Julienne Mathieu (1880-1963), known professionally as Madame Chomón, was the uncredited linchpin of many Segundo de Chomón films, including likely appearances in The Witch’s Pact as the tormented pact-maker. Born in France, she met Chomón during his Pathé tenure around 1905, marrying him and becoming his muse and collaborator. With no formal training, her expressive physicality shone in silent era’s mime demands—contortions, dances, transformations that required endurance and precision.

Early life sparse: Parisian roots, perhaps circus or vaudeville background aiding agility. Career intertwined with husband’s: from 1906, she featured in dozens of trick films, mastering effects integration—holding poses for exposures, enduring makeup for monstrosities. Notable roles: the ethereal spirit in The Spider and the Butterfly (1908), levitated via wires; the hypnotised victim in Electro Hypnotist (1905); fiery temptress in The Red Spectre (1903). Post-WWI, she assisted production, tinting prints manually.

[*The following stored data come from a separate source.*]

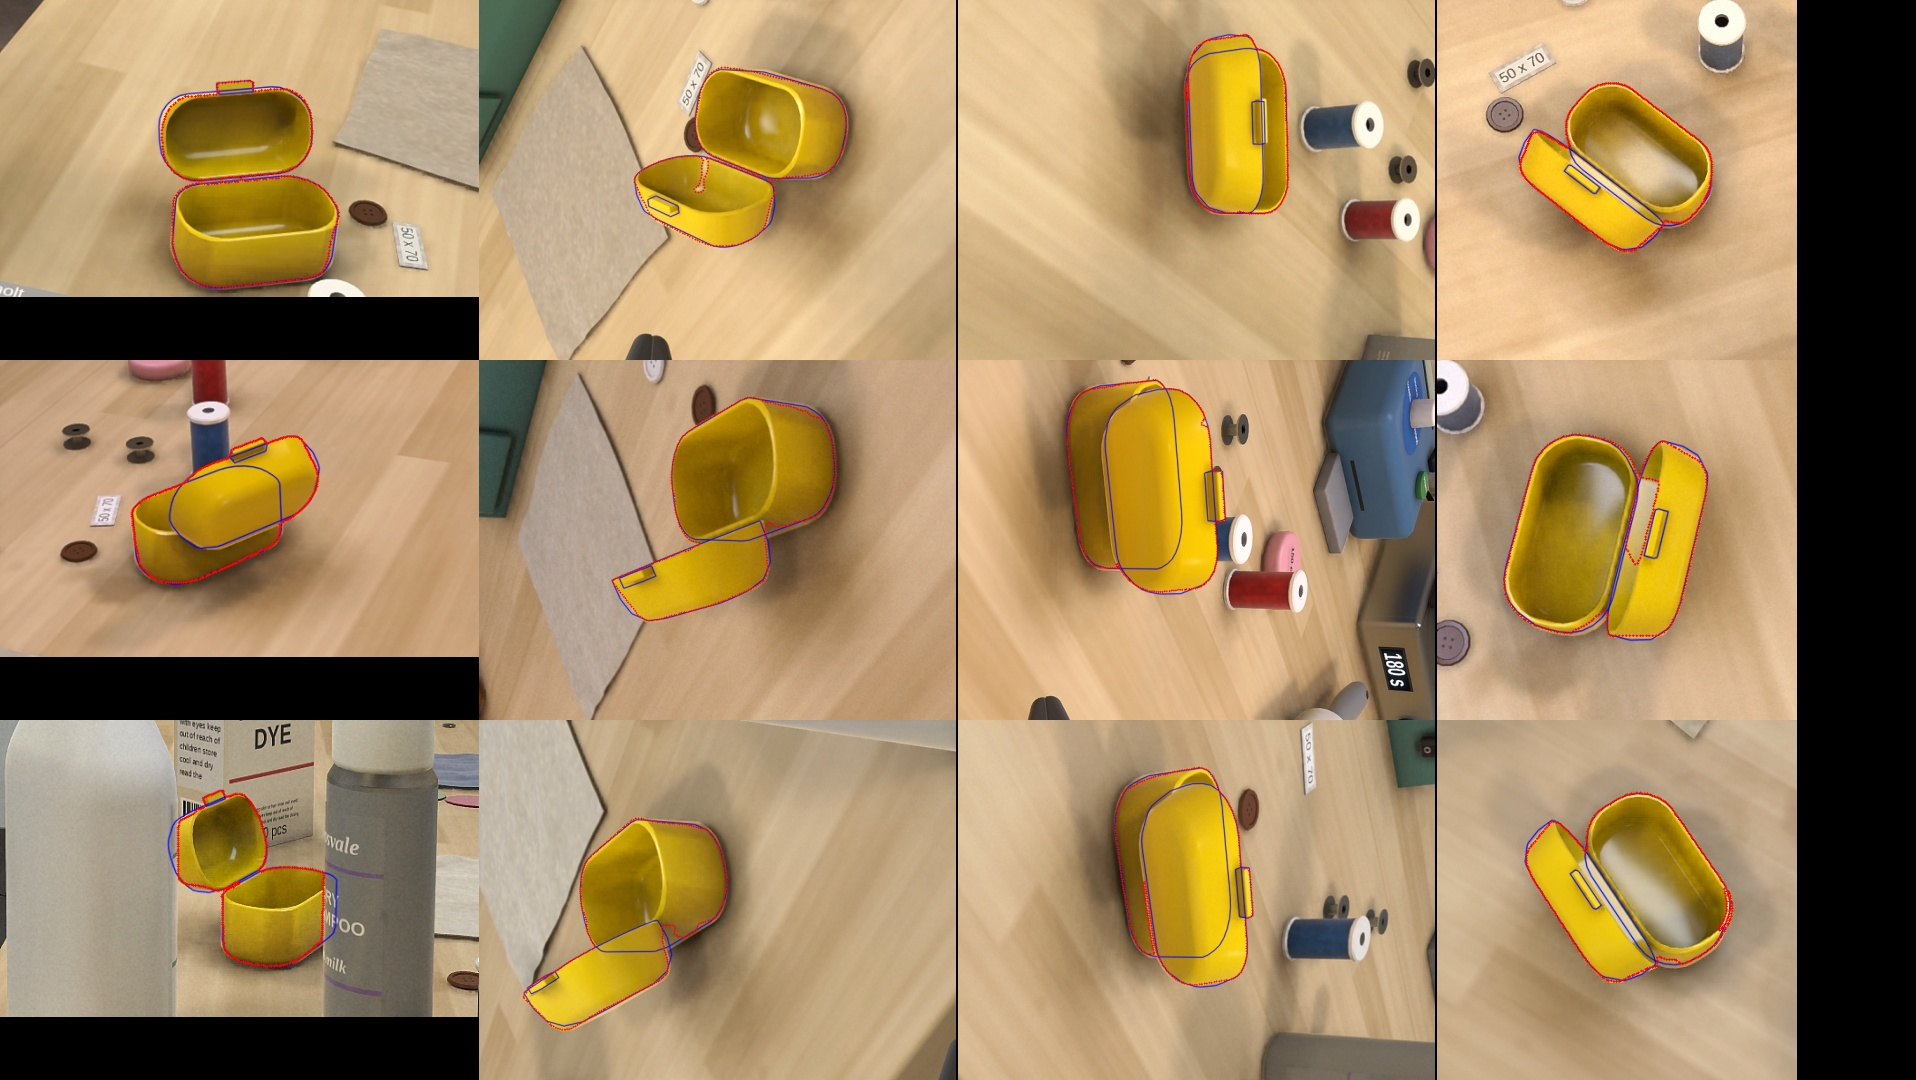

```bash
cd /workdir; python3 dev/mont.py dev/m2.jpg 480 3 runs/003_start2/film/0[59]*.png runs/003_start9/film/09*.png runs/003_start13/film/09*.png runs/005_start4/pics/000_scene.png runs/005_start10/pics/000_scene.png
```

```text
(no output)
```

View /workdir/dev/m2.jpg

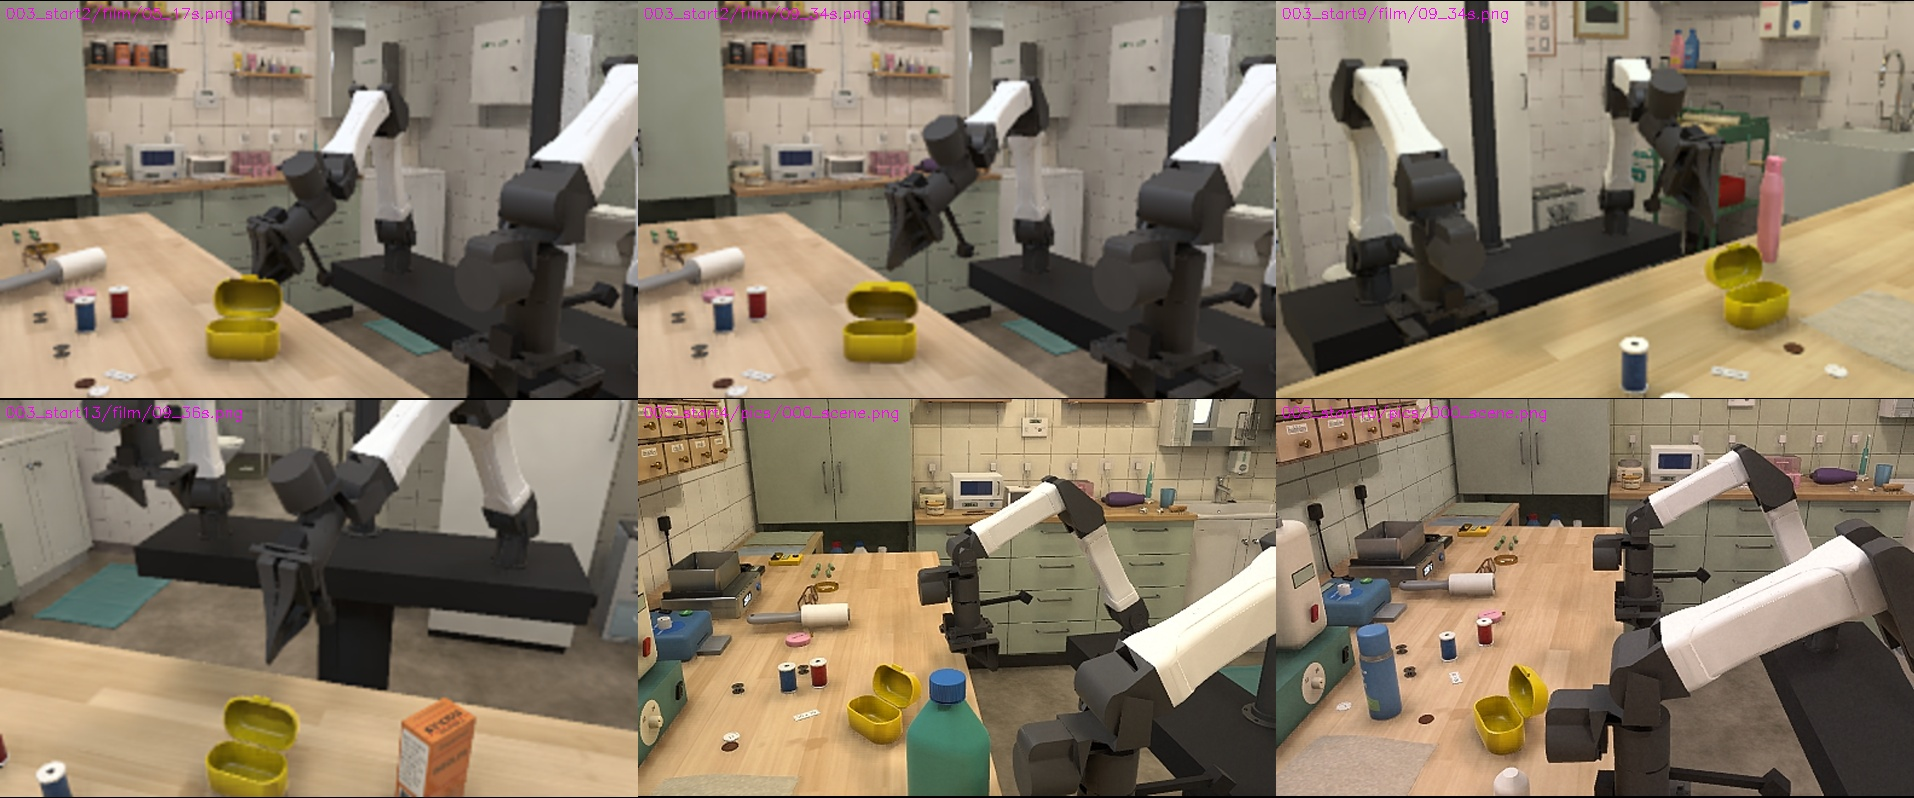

Awards eluded her—silents credited few women—but retrospective acclaim grows via feminist film scholars. Filmography highlights: An Impossible Balancing Act (1906), acrobatic fantasy; The Untamable Whiskers (1907), comedic horror; Transformation of a Butterfly (1908), metamorphic lead; The Diseased Foot (1909), grotesque ailment tale; Juvenile Justice (1910), moral drama; Paris by Night (1912), nocturnal phantasmagoria; later Viaje fantástico (1926), Spanish feature. Widowed, she lived quietly in Barcelona till 1963. Mathieu embodies unsung heroines of early cinema, her body the battleground for visual revolutions.